司徒宁更茫然:“不是……是你先牵我的手的啊。”
“那是控制住,不是牵。我是为了让你别挠胳膊啊!”
“可你还捏了我的手。”
“……”
“而且你还盯着我的嘴巴看了很久。”
“……”
“车里只有我们两个人,氛围这么好,我都听到你的呼吸声了,难道不是……”
“不是!”温允忽地出声打断。
太阳从云层后探出头,金色的光穿过车前的玻璃,落在车内两人的脸侧,但没有人扭头去看。
“司徒宁,”温允的眼睫垂下:“如果我让你误会了的话,我很抱歉。”
司徒宁无措地看着温允:“什么意思啊?”
他缓缓伸出手,本能地想要去牵温允;却在还没碰到他的衣袖时就被躲开了。
“司徒宁!”温允的语气更重了些:“我对你,不是你期望的那种情感。你越线了。”
越线了?
司徒宁并未完全理解温允口中的“线”从何而来,自己又怎么就“越了线”;但即便大脑没有理解,他的心也已经痛了起来。胸口仿佛被剜空了一个洞,血不停地汩汩涌出来。

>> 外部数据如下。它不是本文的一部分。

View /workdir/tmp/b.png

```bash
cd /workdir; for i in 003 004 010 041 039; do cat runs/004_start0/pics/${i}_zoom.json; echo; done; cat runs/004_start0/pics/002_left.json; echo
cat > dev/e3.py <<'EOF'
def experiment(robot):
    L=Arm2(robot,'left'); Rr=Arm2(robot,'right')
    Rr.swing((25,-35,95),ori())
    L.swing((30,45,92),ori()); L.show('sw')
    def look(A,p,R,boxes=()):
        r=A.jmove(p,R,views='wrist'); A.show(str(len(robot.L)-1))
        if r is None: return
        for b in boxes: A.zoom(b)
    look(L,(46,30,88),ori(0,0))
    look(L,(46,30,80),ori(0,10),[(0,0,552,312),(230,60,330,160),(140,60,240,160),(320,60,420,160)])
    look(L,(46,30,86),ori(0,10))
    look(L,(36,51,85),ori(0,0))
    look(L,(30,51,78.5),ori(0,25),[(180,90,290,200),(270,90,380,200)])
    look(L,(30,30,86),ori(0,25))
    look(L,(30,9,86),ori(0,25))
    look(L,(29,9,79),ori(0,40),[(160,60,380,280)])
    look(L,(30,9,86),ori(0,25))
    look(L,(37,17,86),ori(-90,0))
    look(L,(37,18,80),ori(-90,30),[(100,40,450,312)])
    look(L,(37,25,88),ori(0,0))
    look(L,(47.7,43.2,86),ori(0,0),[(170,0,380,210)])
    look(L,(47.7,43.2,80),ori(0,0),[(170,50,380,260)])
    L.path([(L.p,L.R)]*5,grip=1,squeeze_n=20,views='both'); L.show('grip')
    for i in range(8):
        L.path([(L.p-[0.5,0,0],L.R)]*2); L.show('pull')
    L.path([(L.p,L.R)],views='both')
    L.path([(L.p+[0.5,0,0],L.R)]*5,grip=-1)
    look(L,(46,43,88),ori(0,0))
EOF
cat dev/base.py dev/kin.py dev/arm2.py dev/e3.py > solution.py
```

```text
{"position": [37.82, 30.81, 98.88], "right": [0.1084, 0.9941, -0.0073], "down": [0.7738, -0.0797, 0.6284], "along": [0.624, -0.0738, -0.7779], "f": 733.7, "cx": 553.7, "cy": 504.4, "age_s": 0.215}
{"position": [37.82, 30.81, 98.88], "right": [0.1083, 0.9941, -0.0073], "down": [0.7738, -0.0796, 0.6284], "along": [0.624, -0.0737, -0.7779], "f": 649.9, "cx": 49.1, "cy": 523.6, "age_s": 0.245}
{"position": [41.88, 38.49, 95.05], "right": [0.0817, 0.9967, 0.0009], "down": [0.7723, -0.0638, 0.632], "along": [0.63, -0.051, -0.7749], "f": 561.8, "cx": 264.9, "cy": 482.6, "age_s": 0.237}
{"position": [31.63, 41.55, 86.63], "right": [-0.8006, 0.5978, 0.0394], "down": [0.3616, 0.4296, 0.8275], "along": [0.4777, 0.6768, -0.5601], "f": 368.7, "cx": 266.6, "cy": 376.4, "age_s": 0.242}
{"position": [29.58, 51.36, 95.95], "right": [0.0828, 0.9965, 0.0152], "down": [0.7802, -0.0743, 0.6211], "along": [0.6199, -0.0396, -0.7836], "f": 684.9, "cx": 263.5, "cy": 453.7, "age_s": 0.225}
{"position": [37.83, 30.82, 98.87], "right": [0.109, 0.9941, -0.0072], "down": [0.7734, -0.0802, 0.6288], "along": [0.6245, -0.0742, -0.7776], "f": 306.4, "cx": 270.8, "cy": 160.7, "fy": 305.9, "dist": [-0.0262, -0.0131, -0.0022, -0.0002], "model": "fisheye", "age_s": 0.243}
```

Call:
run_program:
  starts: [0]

“温允……”司徒宁的声音颤抖着,哪怕只是叫温允的名字,也听上去很小心:“你怎么了?”
温允没有回答,他低下头,在副驾驶上坐正,扣上了安全带:
“回去吧,我想休息了。”
司徒宁喉头发紧,也默默系好了安全带,调转方向,开车离开。
身后的朝霞仿佛火焰,太阳缓缓升起,仍旧尽责地表演着日出激昂的尾奏。但唯二的观众,一个闭着眼睛,一个看着前路。
司徒宁的眼前模糊起来,一眨眼,温热的眼泪滑下来,视野又重新清晰。